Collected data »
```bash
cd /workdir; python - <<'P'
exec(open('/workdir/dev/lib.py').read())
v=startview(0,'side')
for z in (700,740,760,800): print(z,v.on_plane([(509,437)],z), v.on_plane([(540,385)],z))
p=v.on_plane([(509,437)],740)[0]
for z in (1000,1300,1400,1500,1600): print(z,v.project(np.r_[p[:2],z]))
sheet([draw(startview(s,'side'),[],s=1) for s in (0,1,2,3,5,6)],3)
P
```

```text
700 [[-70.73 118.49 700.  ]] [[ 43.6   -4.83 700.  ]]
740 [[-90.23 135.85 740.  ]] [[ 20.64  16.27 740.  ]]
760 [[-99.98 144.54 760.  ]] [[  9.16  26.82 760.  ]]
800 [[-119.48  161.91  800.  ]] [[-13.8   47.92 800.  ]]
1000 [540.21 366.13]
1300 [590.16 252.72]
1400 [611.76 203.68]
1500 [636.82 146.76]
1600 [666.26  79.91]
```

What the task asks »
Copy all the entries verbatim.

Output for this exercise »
```bash
cd /workdir; python - <<'P'
exec(open('/workdir/dev/lib.py').read())
v=startview(0,'side')
for z in (700,740,760,800): print(z,v.on_plane([(509,437)],z), v.on_plane([(540,385)],z))
p=v.on_plane([(509,437)],740)[0]
for z in (1000,1300,1400,1500,1600): print(z,v.project(np.r_[p[:2],z]))
sheet([draw(startview(s,'side'),[],s=1) for s in (0,1,2,3,5,6)],3)
P
```

```text
700 [[-70.73 118.49 700.  ]] [[ 43.6   -4.83 700.  ]]
740 [[-90.23 135.85 740.  ]] [[ 20.64  16.27 740.  ]]
760 [[-99.98 144.54 760.  ]] [[  9.16  26.82 760.  ]]
800 [[-119.48  161.91  800.  ]] [[-13.8   47.92 800.  ]]
1000 [540.21 366.13]
1300 [590.16 252.72]
1400 [611.76 203.68]
1500 [636.82 146.76]
1600 [666.26  79.91]
```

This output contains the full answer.